We have heard that you have been ‘found worthy’. What does that mean? Worthiness is not about honour. It is not about preciousness or merit, about a front seat at feasts or fancy titles (jfr. Mt 23.7). The worthiness at cause here is an aptitude for self-forgetting. Only he is worthy to be ordained who wholeheartedly and without ceasing confesses in his heart what we all say before receiving Holy Communion: ‘I am not worthy’. Never forget: Christ declared himself a servant, a diakonos. Now you must walk as he walked (1 Jn 2.6).

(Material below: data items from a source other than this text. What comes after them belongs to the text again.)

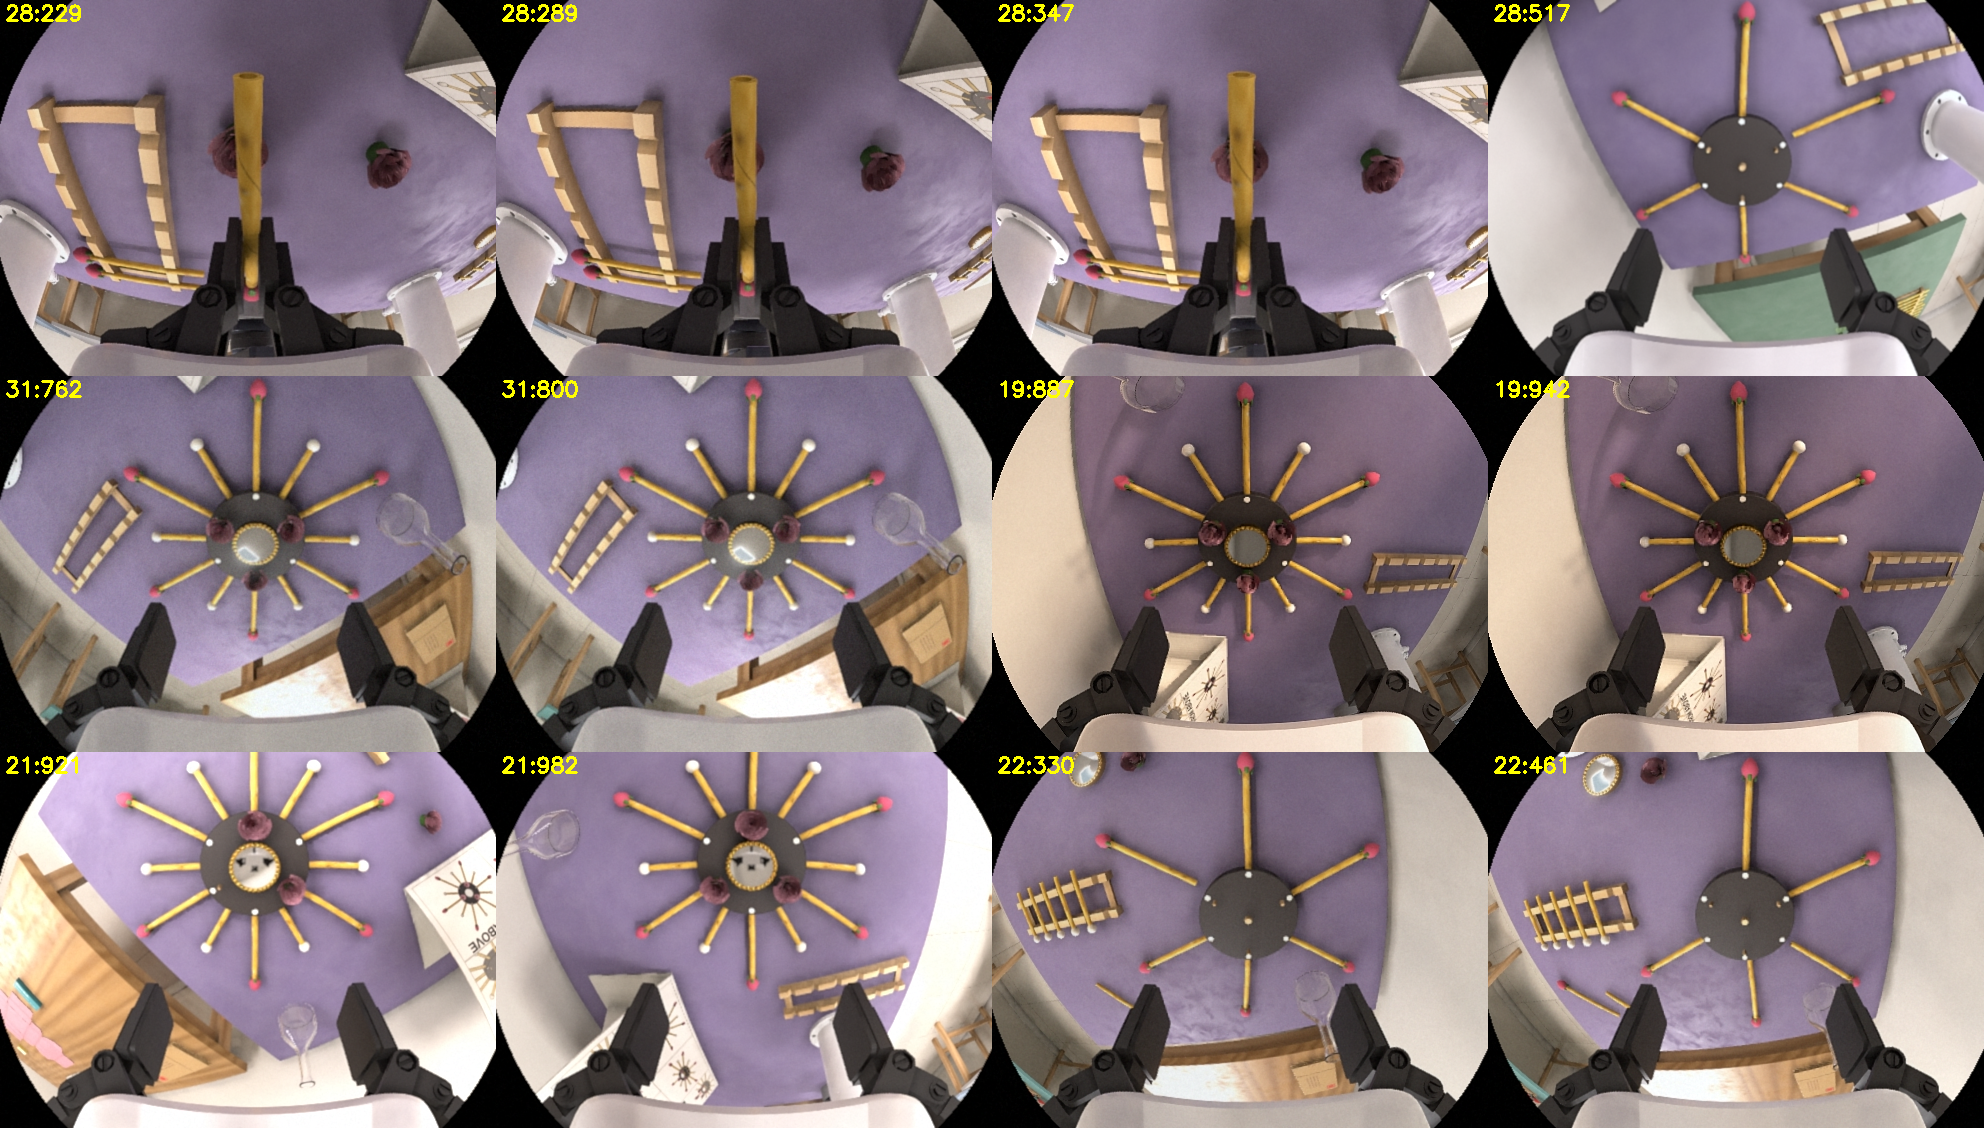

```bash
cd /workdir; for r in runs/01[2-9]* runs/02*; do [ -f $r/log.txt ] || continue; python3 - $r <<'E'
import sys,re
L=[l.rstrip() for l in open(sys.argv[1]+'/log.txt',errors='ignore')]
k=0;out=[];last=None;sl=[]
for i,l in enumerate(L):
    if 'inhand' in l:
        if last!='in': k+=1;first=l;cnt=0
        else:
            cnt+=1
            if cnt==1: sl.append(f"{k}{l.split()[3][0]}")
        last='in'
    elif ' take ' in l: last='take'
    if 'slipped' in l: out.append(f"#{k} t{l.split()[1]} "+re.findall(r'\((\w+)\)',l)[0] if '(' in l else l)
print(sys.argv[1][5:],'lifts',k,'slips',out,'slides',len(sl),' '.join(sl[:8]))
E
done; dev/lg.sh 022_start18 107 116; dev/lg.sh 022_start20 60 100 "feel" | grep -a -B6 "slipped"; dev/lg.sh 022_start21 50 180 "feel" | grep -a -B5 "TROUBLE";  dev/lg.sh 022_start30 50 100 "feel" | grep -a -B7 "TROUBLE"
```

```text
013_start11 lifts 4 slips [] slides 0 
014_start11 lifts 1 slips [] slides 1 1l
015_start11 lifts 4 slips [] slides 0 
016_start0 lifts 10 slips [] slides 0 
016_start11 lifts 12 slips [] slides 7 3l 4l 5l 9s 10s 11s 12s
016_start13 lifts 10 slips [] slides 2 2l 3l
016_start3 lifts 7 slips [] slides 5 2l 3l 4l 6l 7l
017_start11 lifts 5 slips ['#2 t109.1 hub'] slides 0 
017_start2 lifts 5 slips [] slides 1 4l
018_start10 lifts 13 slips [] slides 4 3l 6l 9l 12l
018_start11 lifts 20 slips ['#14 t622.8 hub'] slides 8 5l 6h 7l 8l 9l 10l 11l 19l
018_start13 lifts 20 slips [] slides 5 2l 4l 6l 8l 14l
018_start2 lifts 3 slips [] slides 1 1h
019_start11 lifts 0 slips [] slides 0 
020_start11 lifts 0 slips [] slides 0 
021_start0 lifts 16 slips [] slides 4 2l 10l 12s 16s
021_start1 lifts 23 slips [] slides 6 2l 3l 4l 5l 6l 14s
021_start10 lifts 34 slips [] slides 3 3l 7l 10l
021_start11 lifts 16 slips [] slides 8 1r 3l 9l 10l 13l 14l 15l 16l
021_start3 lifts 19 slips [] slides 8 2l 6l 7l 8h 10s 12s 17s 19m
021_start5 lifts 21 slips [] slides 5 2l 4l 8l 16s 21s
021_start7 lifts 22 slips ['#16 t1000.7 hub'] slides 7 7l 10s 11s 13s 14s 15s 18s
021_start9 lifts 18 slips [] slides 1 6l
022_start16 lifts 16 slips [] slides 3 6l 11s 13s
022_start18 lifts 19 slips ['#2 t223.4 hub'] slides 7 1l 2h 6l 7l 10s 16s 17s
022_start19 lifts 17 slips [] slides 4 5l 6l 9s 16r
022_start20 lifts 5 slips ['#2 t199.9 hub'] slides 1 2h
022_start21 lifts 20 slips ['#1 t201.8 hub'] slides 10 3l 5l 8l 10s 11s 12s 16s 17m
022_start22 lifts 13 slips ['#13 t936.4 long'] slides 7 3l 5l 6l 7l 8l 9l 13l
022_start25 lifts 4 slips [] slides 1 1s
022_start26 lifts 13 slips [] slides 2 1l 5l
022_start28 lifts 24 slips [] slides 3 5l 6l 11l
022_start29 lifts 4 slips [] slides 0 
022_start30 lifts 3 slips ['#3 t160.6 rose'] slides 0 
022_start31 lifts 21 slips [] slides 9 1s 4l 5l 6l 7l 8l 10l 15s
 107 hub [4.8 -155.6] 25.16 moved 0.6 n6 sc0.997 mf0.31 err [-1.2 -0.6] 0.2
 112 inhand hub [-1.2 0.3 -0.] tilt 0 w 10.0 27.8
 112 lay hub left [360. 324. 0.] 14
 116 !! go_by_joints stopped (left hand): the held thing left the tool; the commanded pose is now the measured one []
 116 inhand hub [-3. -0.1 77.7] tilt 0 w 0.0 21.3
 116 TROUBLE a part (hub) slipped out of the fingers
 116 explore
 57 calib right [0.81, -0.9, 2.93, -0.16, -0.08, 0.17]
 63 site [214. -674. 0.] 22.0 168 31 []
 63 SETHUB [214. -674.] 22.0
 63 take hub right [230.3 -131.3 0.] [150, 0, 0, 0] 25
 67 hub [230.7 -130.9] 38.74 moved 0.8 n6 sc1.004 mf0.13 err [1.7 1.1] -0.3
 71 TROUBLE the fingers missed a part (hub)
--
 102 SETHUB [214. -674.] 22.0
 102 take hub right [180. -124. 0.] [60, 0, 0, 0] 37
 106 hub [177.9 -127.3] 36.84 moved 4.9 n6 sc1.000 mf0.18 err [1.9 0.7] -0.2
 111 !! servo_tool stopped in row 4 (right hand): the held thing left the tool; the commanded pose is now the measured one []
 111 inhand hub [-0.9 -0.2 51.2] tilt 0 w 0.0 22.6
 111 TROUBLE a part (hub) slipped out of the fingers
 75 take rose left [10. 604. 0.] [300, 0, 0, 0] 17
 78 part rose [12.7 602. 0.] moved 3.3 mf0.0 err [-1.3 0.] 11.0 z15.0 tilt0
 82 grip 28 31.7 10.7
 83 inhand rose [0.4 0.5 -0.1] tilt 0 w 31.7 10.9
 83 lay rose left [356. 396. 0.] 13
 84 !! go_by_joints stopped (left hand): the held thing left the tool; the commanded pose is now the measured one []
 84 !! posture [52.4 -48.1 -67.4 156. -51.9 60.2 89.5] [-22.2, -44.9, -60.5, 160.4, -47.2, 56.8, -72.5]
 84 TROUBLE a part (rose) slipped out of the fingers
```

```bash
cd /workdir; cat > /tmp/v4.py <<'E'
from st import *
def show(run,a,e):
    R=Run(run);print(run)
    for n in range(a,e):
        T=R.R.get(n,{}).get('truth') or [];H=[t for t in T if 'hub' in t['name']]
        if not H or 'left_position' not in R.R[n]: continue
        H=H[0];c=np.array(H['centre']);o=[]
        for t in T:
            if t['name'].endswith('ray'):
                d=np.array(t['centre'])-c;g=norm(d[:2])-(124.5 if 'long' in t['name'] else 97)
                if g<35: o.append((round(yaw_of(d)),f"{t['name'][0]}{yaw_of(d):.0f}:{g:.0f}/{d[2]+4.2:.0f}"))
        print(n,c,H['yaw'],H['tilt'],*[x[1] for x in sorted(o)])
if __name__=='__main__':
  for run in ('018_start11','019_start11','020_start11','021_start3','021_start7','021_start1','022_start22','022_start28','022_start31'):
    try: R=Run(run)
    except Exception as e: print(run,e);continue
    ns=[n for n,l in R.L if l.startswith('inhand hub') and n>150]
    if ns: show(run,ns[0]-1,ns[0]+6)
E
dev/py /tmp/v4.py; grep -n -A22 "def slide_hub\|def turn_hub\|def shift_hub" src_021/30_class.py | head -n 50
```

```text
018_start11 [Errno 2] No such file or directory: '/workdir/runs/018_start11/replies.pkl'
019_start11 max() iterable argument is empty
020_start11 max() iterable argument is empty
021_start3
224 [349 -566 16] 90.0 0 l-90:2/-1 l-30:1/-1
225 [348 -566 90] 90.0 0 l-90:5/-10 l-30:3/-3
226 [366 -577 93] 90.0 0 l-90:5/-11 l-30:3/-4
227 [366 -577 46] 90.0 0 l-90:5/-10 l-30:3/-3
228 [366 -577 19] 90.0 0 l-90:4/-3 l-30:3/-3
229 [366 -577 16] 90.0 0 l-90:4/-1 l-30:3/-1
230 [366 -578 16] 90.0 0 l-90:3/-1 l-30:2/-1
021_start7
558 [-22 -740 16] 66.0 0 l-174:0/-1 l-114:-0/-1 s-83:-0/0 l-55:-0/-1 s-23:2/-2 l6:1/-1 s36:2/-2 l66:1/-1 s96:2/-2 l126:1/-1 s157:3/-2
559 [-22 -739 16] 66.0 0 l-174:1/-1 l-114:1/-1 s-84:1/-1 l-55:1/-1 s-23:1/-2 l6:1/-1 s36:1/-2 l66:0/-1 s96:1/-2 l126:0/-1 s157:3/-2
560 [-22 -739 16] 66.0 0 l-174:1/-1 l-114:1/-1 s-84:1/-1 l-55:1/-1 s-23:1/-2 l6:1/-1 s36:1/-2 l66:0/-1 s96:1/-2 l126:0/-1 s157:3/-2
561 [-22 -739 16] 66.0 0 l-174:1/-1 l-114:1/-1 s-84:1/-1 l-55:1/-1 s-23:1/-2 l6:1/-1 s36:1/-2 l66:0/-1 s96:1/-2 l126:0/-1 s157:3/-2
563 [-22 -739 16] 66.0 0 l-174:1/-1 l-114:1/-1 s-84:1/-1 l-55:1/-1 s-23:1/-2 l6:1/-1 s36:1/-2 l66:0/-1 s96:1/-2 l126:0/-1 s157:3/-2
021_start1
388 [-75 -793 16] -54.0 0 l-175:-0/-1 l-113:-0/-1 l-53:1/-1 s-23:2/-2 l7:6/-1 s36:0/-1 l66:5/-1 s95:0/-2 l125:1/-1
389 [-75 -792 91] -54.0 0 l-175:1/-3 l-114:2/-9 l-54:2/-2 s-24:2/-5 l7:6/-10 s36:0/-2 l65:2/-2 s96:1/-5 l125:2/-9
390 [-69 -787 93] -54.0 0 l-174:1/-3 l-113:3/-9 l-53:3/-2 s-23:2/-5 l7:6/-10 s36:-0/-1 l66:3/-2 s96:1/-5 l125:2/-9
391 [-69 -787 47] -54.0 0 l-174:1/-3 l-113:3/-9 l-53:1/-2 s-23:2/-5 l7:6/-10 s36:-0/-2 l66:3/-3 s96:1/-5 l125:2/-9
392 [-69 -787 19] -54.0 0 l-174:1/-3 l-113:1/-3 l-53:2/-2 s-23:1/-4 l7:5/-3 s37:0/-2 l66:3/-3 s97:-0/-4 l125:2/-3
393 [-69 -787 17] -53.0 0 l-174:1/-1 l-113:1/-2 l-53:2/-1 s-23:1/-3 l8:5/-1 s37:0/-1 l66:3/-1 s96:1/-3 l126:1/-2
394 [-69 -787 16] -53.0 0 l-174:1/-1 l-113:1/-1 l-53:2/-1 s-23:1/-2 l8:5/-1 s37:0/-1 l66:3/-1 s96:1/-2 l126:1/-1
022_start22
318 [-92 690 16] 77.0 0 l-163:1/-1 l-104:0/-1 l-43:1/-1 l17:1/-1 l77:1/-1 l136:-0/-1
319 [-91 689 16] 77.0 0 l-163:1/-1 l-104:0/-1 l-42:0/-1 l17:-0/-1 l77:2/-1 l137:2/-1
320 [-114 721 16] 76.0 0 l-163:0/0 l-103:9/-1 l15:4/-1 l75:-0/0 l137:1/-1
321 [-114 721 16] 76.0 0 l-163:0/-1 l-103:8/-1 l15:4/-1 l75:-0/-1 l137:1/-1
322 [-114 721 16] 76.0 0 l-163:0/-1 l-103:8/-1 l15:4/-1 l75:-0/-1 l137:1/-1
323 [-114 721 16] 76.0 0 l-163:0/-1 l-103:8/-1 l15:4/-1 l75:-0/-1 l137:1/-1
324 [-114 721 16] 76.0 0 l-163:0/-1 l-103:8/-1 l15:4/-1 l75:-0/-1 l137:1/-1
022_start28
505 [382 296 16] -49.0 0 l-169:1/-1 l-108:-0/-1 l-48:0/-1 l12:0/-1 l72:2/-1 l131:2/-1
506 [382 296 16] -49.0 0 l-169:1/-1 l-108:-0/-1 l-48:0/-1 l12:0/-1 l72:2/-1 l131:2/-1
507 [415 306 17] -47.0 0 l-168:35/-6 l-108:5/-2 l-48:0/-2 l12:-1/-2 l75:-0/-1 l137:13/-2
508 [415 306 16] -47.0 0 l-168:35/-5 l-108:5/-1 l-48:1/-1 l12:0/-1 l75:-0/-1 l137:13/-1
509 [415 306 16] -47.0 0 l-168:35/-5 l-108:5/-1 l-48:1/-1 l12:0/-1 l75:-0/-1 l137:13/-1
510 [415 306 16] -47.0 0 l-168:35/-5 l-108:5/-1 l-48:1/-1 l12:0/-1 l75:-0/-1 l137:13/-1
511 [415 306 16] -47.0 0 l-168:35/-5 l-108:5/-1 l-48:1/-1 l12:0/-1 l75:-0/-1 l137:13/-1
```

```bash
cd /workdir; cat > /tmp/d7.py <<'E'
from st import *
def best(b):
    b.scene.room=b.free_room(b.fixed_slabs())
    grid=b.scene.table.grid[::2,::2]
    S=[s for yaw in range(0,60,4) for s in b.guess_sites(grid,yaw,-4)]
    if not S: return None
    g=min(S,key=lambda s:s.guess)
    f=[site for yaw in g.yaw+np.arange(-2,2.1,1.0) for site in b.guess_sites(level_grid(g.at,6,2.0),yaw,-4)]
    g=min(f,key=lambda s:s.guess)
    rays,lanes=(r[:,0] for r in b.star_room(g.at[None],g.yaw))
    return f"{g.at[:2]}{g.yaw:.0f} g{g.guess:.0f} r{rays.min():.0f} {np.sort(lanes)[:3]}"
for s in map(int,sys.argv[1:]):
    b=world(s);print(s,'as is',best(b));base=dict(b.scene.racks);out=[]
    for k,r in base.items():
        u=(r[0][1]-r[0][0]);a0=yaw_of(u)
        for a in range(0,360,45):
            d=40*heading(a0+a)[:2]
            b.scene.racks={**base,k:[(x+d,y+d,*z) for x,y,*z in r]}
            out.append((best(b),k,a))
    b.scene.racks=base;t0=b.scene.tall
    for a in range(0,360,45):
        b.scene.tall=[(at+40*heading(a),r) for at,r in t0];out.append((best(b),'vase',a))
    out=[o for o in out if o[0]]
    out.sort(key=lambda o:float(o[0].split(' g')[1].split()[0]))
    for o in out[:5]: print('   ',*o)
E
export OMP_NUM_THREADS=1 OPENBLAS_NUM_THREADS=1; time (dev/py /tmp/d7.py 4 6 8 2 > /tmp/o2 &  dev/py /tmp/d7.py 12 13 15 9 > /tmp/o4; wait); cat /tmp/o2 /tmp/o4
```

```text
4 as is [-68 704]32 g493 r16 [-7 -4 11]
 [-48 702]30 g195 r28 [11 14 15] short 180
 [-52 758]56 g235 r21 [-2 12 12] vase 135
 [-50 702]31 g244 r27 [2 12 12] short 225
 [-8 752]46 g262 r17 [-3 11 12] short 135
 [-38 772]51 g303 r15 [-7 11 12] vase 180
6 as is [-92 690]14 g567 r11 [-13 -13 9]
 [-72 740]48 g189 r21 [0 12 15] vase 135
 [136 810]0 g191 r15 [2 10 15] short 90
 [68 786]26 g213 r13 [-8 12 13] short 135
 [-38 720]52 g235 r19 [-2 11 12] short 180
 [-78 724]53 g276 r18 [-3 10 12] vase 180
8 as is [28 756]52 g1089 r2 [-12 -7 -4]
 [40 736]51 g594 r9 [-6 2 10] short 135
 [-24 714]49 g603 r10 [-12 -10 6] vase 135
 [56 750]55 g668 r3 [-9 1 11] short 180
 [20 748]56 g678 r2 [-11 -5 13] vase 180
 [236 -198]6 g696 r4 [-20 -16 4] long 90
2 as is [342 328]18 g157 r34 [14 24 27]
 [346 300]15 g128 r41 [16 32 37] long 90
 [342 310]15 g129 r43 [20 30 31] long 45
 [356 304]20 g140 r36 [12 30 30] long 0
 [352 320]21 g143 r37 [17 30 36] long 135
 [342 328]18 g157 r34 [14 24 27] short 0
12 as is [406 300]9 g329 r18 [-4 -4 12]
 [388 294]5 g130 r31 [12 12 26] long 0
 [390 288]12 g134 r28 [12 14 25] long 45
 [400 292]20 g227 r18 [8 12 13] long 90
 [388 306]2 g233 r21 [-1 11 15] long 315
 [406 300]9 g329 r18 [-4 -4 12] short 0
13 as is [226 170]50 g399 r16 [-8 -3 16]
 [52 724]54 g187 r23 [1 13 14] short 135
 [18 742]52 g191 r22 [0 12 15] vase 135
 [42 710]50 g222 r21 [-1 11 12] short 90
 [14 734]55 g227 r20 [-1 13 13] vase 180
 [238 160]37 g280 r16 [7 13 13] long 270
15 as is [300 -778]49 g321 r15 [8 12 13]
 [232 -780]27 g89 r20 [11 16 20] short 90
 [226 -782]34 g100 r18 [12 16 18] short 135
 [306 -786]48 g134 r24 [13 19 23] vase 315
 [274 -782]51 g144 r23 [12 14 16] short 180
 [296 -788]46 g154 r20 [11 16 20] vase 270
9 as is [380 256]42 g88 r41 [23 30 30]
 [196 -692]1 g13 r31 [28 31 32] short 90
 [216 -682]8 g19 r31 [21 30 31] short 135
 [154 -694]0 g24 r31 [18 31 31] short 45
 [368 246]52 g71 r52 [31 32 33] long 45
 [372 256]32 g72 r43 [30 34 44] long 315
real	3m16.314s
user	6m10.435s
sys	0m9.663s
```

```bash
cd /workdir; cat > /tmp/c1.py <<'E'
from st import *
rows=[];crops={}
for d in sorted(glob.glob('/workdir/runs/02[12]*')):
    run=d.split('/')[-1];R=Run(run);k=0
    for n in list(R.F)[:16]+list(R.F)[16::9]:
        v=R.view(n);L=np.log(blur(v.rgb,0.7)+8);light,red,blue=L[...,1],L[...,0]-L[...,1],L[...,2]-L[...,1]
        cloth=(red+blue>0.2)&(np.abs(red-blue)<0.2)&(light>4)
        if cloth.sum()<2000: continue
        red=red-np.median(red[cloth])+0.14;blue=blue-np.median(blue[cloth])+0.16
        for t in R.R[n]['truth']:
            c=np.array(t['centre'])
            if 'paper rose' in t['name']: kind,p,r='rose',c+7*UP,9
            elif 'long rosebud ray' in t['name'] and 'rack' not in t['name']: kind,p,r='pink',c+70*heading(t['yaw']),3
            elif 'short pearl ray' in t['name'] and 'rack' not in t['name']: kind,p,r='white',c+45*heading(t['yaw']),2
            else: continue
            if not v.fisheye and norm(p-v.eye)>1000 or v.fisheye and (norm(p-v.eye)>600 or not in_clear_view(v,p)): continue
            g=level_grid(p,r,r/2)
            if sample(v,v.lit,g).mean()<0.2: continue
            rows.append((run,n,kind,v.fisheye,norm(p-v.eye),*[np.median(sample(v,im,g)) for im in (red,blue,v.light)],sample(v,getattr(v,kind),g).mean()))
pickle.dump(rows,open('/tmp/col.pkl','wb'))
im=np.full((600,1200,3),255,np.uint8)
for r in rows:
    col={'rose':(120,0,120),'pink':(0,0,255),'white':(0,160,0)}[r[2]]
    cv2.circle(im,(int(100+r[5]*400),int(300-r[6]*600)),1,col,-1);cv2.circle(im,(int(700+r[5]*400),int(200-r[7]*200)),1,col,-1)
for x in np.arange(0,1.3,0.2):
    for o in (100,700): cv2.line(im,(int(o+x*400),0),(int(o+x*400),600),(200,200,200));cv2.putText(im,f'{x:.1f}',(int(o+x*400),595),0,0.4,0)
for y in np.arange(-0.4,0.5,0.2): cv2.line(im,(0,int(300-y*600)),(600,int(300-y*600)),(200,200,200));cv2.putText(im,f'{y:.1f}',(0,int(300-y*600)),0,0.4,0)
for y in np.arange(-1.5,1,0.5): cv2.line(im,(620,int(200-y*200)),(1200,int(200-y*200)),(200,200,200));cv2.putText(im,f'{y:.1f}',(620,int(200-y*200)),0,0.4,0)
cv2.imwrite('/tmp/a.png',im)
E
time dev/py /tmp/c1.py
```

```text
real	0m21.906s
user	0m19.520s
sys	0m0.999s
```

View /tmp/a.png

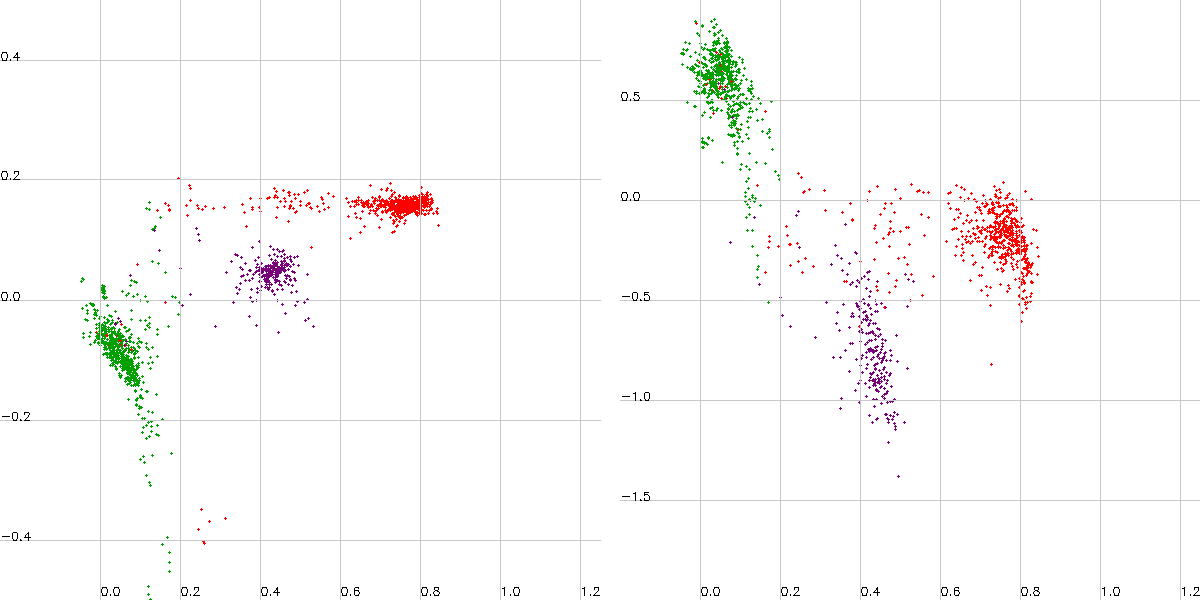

Some question, these days, the purpose and usefulness of ministry. Has it any sense? You know that the answer is ‘Yes!’. When I in a moment, according to the sacred rite, will ask whether you wish to assume your obligations, you will answer five times, ‘Yes, that is my will’. Thank God for that. Keep the flame of generous will alive by coherent living, by prayer and studies, by a daily immersion in the Word of God, by generous presence among those whose servant you will become.
If the call to ministry has come to seem irrelevant it is at least in part because many a flame that once burnt brightly is now perceptible only by way of deduction on the basis of heaps of burnt-out ash. Tend the flame that today is lit in you through the sacrament of Holy Church, our Mother. Share it with others following the pattern of the symbol of the Easter Vigil, magnificently effective in its simplicity. Jesus Christ is the same today, yesterday, and forever. May your life give him glory.
I ordain you on the feast of a martyr. There is an original connection between the diaconate and martyrdom. St Stephen, the Church’s protodeacon is also her protomartyr. Dear Florian, may you live peacefully and long in the land! Still, do not ever lower the breastplate of righteousness. Hold high the shield of faith. Today you are placed, like Arnljot all those years ago, in the front line of battle. You do not walk alone. Today you enter a new relationship with Christ through the mystery of his self-outpouring.
Remain underneath the banner of the cross! There you will find strength and an ever surprising joy. By your fidelity you will give others courage to to be faithful.
May St Olav pray for your service in the Church today and every day. Amen.